Varsamos Stamatis, Nebel Catherine, Charmantier Guy
Equipe Adaptation Ecophysiologique et Ontogenèse, UMR 5171 UM2-IFREMER-CNRS Génome Populations Interactions Adaptation, Université Montpellier II, cc 092, Place E. Bataillon, 34095 Montpellier cedex 05, France.
Comp Biochem Physiol A Mol Integr Physiol. 2005 Aug;141(4):401-29. doi: 10.1016/j.cbpb.2005.01.013. Epub 2005 Feb 25.

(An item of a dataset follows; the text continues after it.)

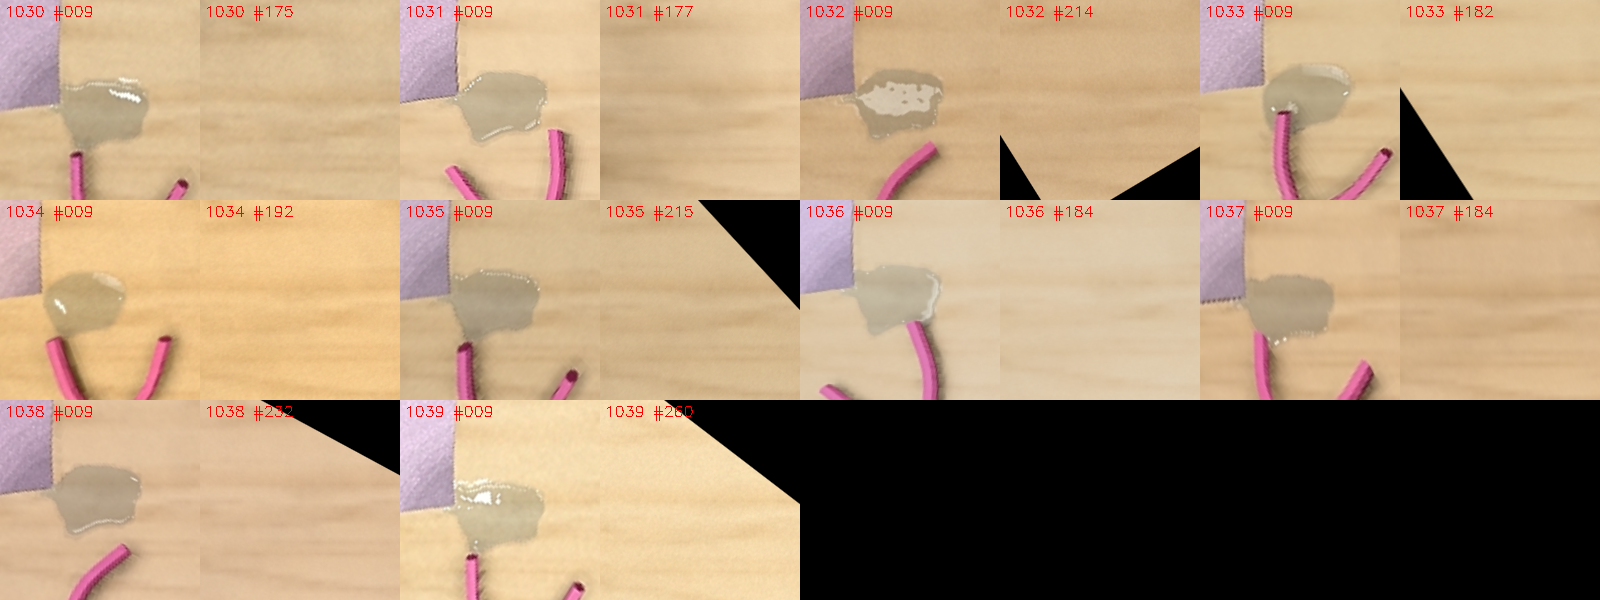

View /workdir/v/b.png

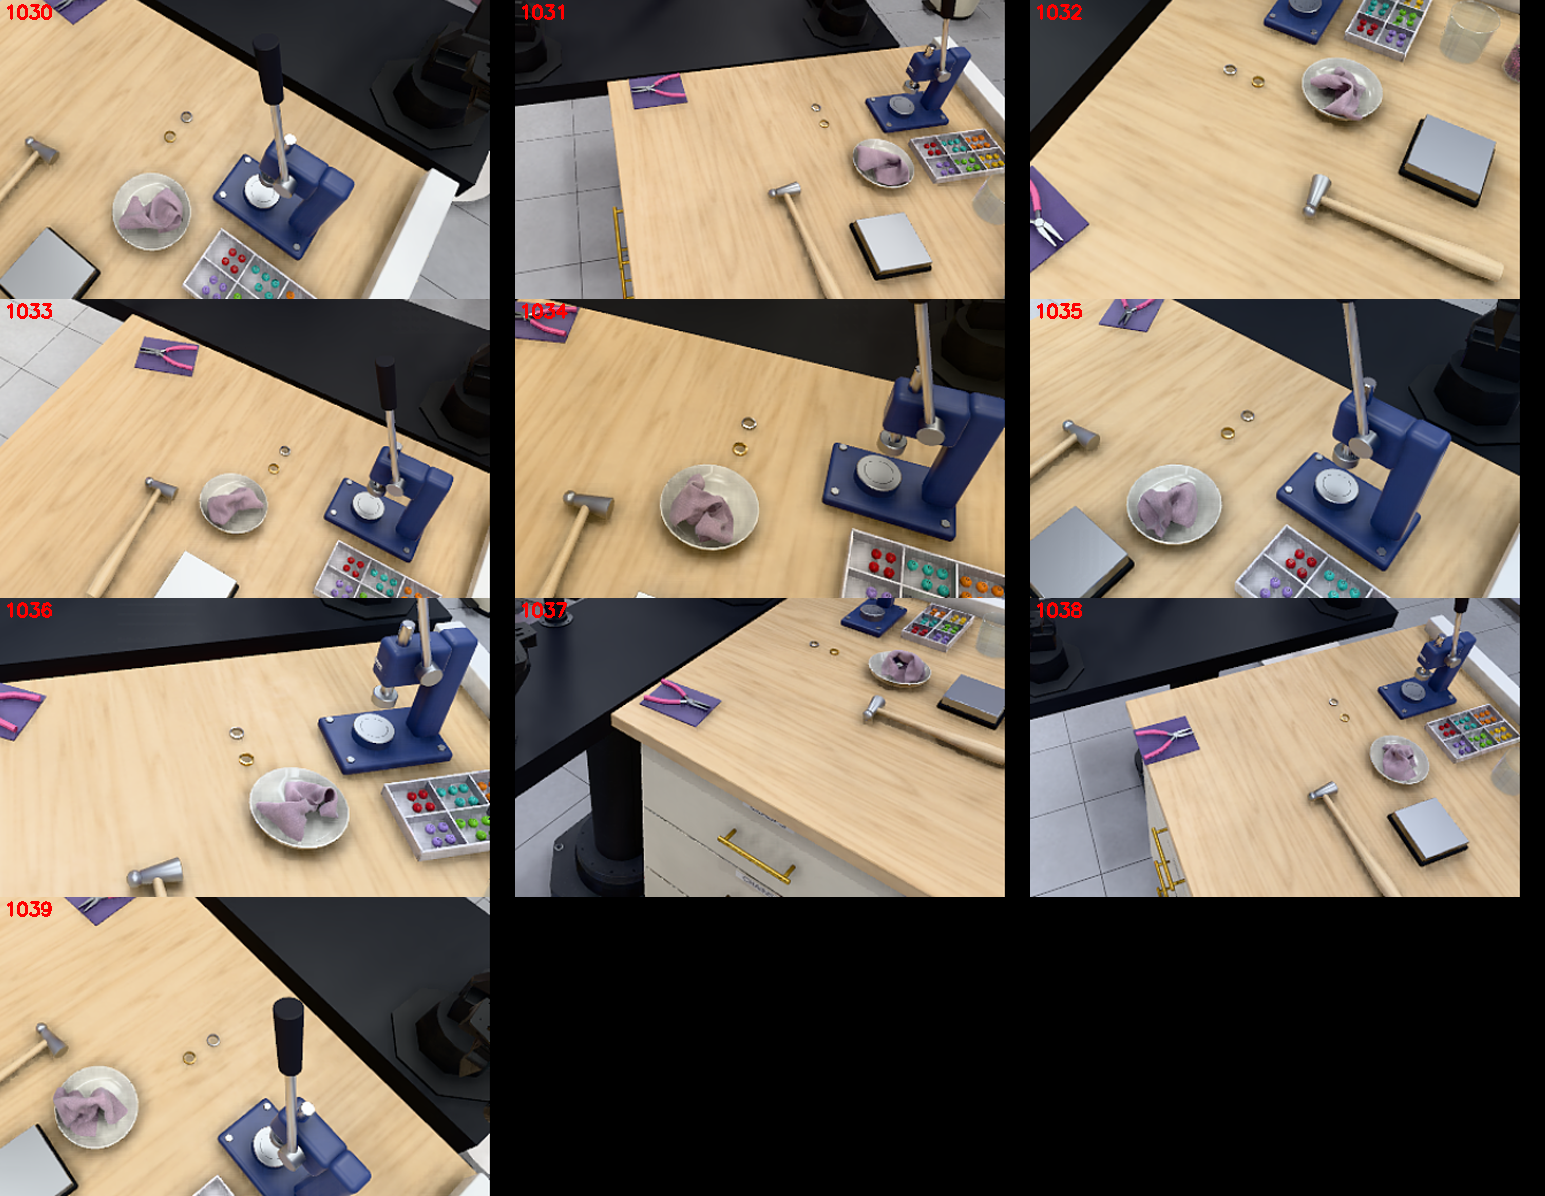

Salinity and its variations are among the key factors that affect survival, metabolism and distribution during the fish development. The successful establishment of a fish species in a given habitat depends on the ability of each developmental stage to cope with salinity through osmoregulation. It is well established that adult teleosts maintain their blood osmolality close to 300 mosM kg(-1) due to ion and water regulation effected at several sites: tegument, gut, branchial chambers, urinary organs. But fewer data are available in developing fish. We propose a review on the ontogeny of osmoregulation based on studies conducted in different species. Most teleost prelarvae are able to osmoregulate at hatch, and their ability increases in later stages. Before the occurrence of gills, the prelarval tegument where a high density of ionocytes (displaying high contents of Na+/K+-ATPase) is located appears temporarily as the main osmoregulatory site. Gills develop gradually during the prelarval stage along with the numerous ionocytes they support. The tegument and gill Na+/K+-ATPase activity varies ontogenetically. During the larval phase, the osmoregulatory function shifts from the skin to the gills, which become the main osmoregulatory site. The drinking rate normalized to body weight tends to decrease throughout development. The kidney and urinary bladder develop progressively during ontogeny and the capacity to produce hypotonic urine at low salinity increases accordingly. The development of the osmoregulatory functions is hormonally controlled. These events are inter-related and are correlated with changes in salinity tolerance, which often increases markedly at the metamorphic transition from larva to juvenile. In summary, the ability of ontogenetical stages of fish to tolerate salinity through osmoregulation relies on integumental ionocytes, then digestive tract development and drinking rate, developing branchial chambers and urinary organs. The physiological changes leading to variations in salinity tolerance are one of the main basis of the ontogenetical migrations or movements between habitats of different salinity regimes.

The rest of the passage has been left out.